Широкий угол - [41]

Шрифт
Интервал

Он пожал плечами.

– Извини. Сказал же, куплю другое.

– Эта бутылка стоила сто пятьдесят долларов, придурок! – завопил я в ярости.

Дверь в комнату Джеймса открылась.

– Простите, а можно потише? У меня конференс-колл с Сеулом.

Я проигнорировал его и продолжил:

– Конечно купишь, и прямо сейчас!

Я проталкивался сквозь толпу, оглядываясь в поисках хоть одного знакомого лица, но без толку. В руках у меня была бутылка «Брунелло» – пришлось покупать новую после того, как придурок Сет пустил первую на свою сангрию. Я проходил мимо людей – они громко болтали, держа в руках бокалы с шампанским. Никого из них я прежде не видел. Гостиная была забита до отказа; потея в пиджаке, купленном в «Заре» в надежде, что никто этого не заметит, я подошел к столу, заставленному подносами с канапе, поставил на него бутылку и попросил у официанта стакан воды. Он пробормотал что‐то вроде: «Пойду поищу», – судя по всему, в доме Вивианы шампанское найти было куда проще, чем воду. Я закатил глаза. Ко мне подошел какой‐то невысокий коренастый парень с умными глазами, темными волосами и запущенной бородой.

– Ты Эзра? – спросил он, пытаясь перекричать шум.

Я поглядел на него: одет он был скромно, но выглядел очень уверенно.

– Да. А ты кто?

– Патрик. Приятно познакомиться, – он протянул мне руку, и я крепко пожал ее. Парень казался одним из немногих приятных людей на вечеринке. У него был сильный акцент, но какой именно, я не понимал.

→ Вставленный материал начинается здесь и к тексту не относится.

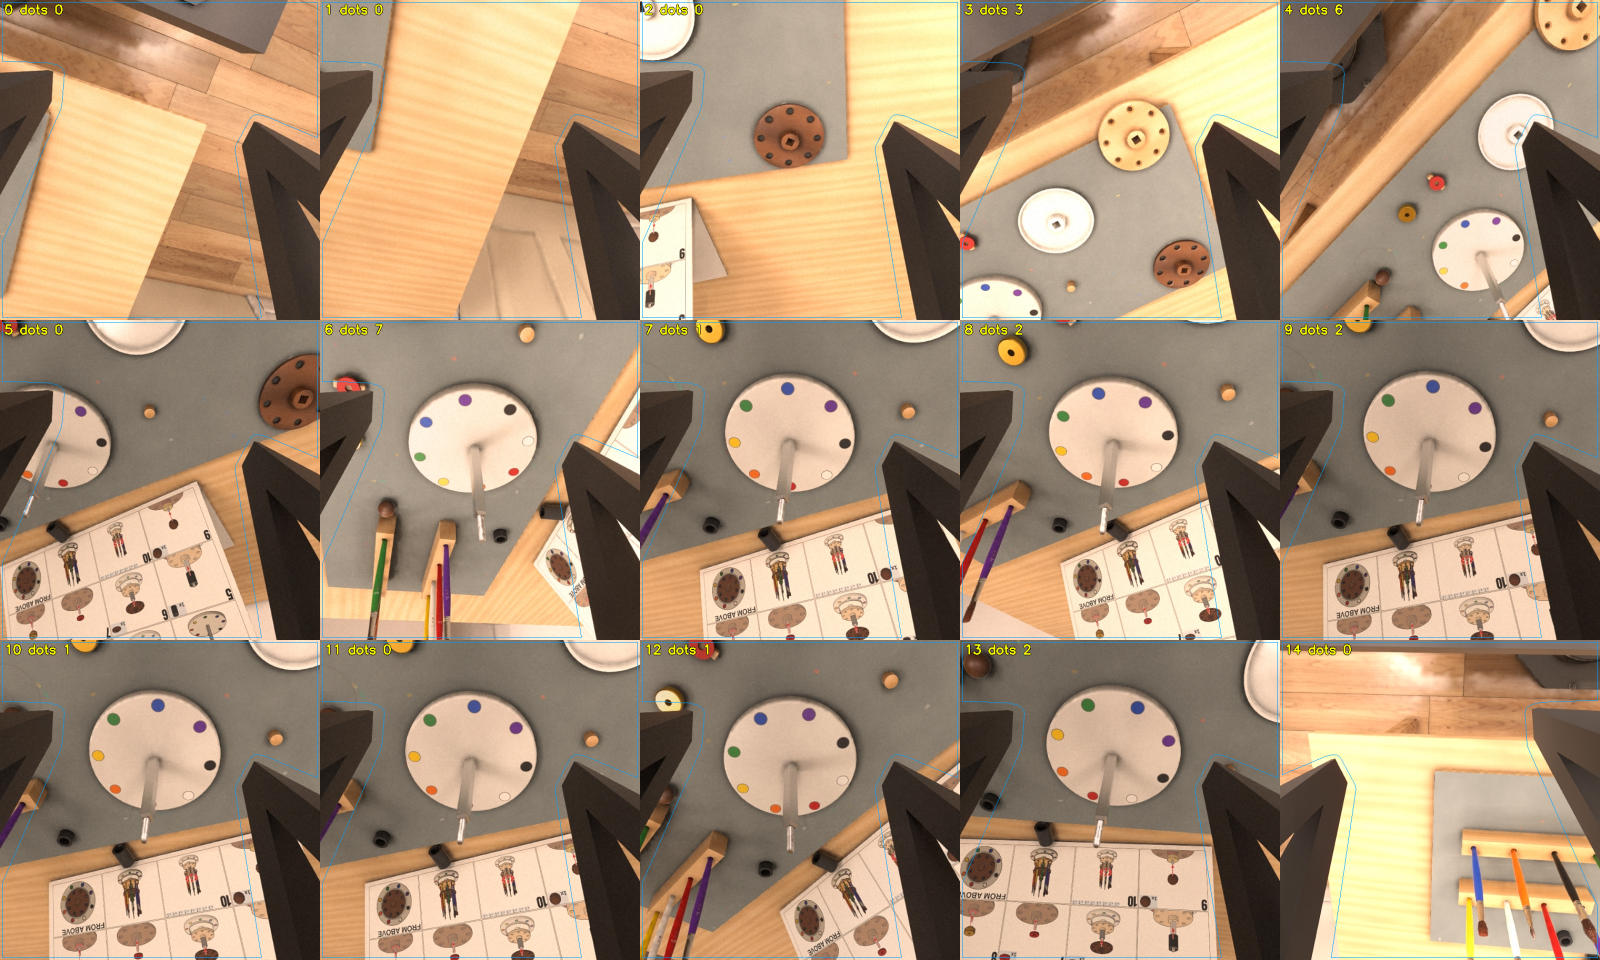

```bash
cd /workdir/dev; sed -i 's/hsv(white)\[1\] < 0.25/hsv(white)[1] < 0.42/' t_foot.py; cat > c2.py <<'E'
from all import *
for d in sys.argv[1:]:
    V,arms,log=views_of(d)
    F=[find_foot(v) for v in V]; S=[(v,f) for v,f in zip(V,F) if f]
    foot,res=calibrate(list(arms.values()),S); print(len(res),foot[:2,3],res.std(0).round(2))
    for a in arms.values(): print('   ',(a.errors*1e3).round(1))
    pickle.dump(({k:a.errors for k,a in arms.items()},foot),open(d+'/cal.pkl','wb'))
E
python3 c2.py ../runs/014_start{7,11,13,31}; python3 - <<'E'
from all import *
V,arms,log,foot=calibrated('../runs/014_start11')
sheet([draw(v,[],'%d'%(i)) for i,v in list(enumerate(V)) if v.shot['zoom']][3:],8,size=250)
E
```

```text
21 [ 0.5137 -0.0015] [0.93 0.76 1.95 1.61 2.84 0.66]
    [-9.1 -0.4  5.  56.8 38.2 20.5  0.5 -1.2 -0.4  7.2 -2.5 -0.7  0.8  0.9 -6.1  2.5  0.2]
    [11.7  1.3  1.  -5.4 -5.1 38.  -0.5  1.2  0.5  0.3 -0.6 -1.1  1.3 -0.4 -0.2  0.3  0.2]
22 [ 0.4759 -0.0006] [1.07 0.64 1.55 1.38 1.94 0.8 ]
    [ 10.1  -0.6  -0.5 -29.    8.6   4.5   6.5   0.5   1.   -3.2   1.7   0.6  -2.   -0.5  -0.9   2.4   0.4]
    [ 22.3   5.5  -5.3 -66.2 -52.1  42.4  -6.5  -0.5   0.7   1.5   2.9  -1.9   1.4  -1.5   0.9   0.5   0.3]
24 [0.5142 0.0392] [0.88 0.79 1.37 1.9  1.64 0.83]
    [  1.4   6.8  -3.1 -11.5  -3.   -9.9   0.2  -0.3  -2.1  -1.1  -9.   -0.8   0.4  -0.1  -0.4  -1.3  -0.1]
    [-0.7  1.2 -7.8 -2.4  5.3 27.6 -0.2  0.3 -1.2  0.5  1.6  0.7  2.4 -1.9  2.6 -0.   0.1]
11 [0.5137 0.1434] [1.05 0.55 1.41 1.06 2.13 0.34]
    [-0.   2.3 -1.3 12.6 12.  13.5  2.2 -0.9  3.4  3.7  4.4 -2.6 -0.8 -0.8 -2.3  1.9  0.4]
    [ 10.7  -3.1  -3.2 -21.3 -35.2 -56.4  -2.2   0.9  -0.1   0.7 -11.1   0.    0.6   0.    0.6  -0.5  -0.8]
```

– Я пару раз работал с Трейвоном, он о тебе говорил.

– С Трейвоном?

– Ага, с ним. Ты не обращай на него внимания. Со мной он тоже ведет себя как козел. Сказал мне, что работает с каким‐то низкорослым чернявым уродом, и ты оказался первым, кого я встретил в этом хаосе. Смешно, правда? Но вообще‐то он не прав. Ты совсем не урод.

– Да уж, Трейвон – сама любезность, – ответил я с сарказмом. Я даже не попытался улыбнуться комплименту – не понимал, какова его цель.

– Кем работаешь? – поинтересовался я.

– Стилист по прическам. По мне что, не видно? Хорошего парикмахера всегда можно узнать по гнезду на голове, – усмехнулся он. – А ты, я слышал, собираешься публиковаться в «Нейтив». Неплохо.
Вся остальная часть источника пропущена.